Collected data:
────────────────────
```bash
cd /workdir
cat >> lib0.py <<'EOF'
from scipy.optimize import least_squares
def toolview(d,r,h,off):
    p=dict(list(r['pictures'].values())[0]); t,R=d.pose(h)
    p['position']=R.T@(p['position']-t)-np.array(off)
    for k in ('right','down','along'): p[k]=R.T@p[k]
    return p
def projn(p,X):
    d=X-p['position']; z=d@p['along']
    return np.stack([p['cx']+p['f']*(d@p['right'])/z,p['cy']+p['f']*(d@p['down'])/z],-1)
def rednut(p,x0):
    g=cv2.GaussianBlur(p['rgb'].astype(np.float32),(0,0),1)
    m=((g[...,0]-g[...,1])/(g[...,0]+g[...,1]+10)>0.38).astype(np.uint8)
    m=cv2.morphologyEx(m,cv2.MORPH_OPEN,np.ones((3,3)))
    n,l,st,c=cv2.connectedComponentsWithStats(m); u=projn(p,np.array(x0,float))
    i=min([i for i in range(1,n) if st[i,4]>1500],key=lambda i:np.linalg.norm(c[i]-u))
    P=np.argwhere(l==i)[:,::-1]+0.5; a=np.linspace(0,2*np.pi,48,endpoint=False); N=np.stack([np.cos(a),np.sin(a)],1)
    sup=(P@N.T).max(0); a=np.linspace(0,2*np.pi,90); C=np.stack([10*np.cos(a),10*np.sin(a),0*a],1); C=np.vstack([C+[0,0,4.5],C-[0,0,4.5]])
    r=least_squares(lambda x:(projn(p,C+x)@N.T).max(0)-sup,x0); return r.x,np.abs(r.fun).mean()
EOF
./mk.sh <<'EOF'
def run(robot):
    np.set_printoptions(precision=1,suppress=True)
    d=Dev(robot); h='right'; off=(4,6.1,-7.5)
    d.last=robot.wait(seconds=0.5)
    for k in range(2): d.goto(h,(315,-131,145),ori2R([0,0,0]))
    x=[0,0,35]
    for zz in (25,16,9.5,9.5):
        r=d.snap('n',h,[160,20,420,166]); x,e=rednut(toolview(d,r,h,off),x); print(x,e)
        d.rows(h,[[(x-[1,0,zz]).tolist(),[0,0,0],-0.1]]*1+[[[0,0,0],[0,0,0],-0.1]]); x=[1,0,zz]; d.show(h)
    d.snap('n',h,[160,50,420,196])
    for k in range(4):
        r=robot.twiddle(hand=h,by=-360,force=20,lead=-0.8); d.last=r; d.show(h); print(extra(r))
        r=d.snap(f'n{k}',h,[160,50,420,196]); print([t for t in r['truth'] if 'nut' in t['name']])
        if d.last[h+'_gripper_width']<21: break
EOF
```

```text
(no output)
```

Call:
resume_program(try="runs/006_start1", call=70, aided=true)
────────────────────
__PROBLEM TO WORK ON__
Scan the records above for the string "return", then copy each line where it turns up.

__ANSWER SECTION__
    return p
    return np.stack([p['cx']+p['f']*(d@p['right'])/z,p['cy']+p['f']*(d@p['down'])/z],-1)
    r=least_squares(lambda x:(projn(p,C+x)@N.T).max(0)-sup,x0); return r.x,np.abs(r.fun).mean()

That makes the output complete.